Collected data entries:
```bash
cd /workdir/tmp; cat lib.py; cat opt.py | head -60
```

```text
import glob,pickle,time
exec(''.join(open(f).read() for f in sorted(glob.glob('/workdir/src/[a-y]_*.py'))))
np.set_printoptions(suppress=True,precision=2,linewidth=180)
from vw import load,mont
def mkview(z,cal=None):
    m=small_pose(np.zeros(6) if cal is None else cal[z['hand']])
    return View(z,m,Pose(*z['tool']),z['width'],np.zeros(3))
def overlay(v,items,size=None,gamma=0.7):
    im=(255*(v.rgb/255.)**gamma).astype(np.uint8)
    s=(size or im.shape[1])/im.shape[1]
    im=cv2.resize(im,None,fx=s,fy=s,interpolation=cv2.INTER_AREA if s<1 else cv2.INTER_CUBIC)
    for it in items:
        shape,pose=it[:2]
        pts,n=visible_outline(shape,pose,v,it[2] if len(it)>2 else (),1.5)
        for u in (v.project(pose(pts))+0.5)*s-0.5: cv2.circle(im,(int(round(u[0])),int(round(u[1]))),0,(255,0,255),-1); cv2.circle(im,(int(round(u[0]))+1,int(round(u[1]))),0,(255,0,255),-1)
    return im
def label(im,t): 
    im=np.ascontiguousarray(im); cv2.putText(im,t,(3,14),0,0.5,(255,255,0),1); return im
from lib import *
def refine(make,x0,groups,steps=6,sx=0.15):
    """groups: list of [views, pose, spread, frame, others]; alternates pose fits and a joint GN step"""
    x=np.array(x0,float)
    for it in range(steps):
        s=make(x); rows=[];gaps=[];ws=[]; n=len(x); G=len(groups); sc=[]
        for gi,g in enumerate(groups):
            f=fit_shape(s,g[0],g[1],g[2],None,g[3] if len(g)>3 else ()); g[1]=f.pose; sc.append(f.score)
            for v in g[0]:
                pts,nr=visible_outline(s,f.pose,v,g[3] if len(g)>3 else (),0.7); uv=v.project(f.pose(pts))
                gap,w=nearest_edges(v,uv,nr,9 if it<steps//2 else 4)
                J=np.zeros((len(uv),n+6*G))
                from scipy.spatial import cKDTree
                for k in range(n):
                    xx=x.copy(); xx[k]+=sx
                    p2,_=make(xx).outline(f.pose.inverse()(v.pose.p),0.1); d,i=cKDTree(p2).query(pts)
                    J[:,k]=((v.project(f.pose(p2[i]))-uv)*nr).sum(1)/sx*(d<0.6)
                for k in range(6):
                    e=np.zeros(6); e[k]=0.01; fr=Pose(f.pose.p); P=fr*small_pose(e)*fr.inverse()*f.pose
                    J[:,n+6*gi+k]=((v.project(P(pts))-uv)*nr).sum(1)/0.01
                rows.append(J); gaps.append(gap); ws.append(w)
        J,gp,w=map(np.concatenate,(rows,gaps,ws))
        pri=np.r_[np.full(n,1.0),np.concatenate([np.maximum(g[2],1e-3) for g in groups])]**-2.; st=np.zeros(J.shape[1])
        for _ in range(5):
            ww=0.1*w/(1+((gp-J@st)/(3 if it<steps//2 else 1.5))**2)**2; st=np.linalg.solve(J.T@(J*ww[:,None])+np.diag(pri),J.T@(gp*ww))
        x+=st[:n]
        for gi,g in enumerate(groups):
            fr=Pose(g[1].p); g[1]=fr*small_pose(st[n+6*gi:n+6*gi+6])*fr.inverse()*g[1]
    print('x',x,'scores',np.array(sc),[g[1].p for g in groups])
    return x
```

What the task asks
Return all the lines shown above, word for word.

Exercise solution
```bash
cd /workdir/tmp; cat lib.py; cat opt.py | head -60
```

```text
import glob,pickle,time
exec(''.join(open(f).read() for f in sorted(glob.glob('/workdir/src/[a-y]_*.py'))))
np.set_printoptions(suppress=True,precision=2,linewidth=180)
from vw import load,mont
def mkview(z,cal=None):
    m=small_pose(np.zeros(6) if cal is None else cal[z['hand']])
    return View(z,m,Pose(*z['tool']),z['width'],np.zeros(3))
def overlay(v,items,size=None,gamma=0.7):
    im=(255*(v.rgb/255.)**gamma).astype(np.uint8)
    s=(size or im.shape[1])/im.shape[1]
    im=cv2.resize(im,None,fx=s,fy=s,interpolation=cv2.INTER_AREA if s<1 else cv2.INTER_CUBIC)
    for it in items:
        shape,pose=it[:2]
        pts,n=visible_outline(shape,pose,v,it[2] if len(it)>2 else (),1.5)
        for u in (v.project(pose(pts))+0.5)*s-0.5: cv2.circle(im,(int(round(u[0])),int(round(u[1]))),0,(255,0,255),-1); cv2.circle(im,(int(round(u[0]))+1,int(round(u[1]))),0,(255,0,255),-1)
    return im
def label(im,t): 
    im=np.ascontiguousarray(im); cv2.putText(im,t,(3,14),0,0.5,(255,255,0),1); return im
from lib import *
def refine(make,x0,groups,steps=6,sx=0.15):
    """groups: list of [views, pose, spread, frame, others]; alternates pose fits and a joint GN step"""
    x=np.array(x0,float)
    for it in range(steps):
        s=make(x); rows=[];gaps=[];ws=[]; n=len(x); G=len(groups); sc=[]
        for gi,g in enumerate(groups):
            f=fit_shape(s,g[0],g[1],g[2],None,g[3] if len(g)>3 else ()); g[1]=f.pose; sc.append(f.score)
            for v in g[0]:
                pts,nr=visible_outline(s,f.pose,v,g[3] if len(g)>3 else (),0.7); uv=v.project(f.pose(pts))
                gap,w=nearest_edges(v,uv,nr,9 if it<steps//2 else 4)
                J=np.zeros((len(uv),n+6*G))
                from scipy.spatial import cKDTree
                for k in range(n):
                    xx=x.copy(); xx[k]+=sx
                    p2,_=make(xx).outline(f.pose.inverse()(v.pose.p),0.1); d,i=cKDTree(p2).query(pts)
                    J[:,k]=((v.project(f.pose(p2[i]))-uv)*nr).sum(1)/sx*(d<0.6)
                for k in range(6):
                    e=np.zeros(6); e[k]=0.01; fr=Pose(f.pose.p); P=fr*small_pose(e)*fr.inverse()*f.pose
                    J[:,n+6*gi+k]=((v.project(P(pts))-uv)*nr).sum(1)/0.01
                rows.append(J); gaps.append(gap); ws.append(w)
        J,gp,w=map(np.concatenate,(rows,gaps,ws))
        pri=np.r_[np.full(n,1.0),np.concatenate([np.maximum(g[2],1e-3) for g in groups])]**-2.; st=np.zeros(J.shape[1])
        for _ in range(5):
            ww=0.1*w/(1+((gp-J@st)/(3 if it<steps//2 else 1.5))**2)**2; st=np.linalg.solve(J.T@(J*ww[:,None])+np.diag(pri),J.T@(gp*ww))
        x+=st[:n]
        for gi,g in enumerate(groups):
            fr=Pose(g[1].p); g[1]=fr*small_pose(st[n+6*gi:n+6*gi+6])*fr.inverse()*g[1]
    print('x',x,'scores',np.array(sc),[g[1].p for g in groups])
    return x
```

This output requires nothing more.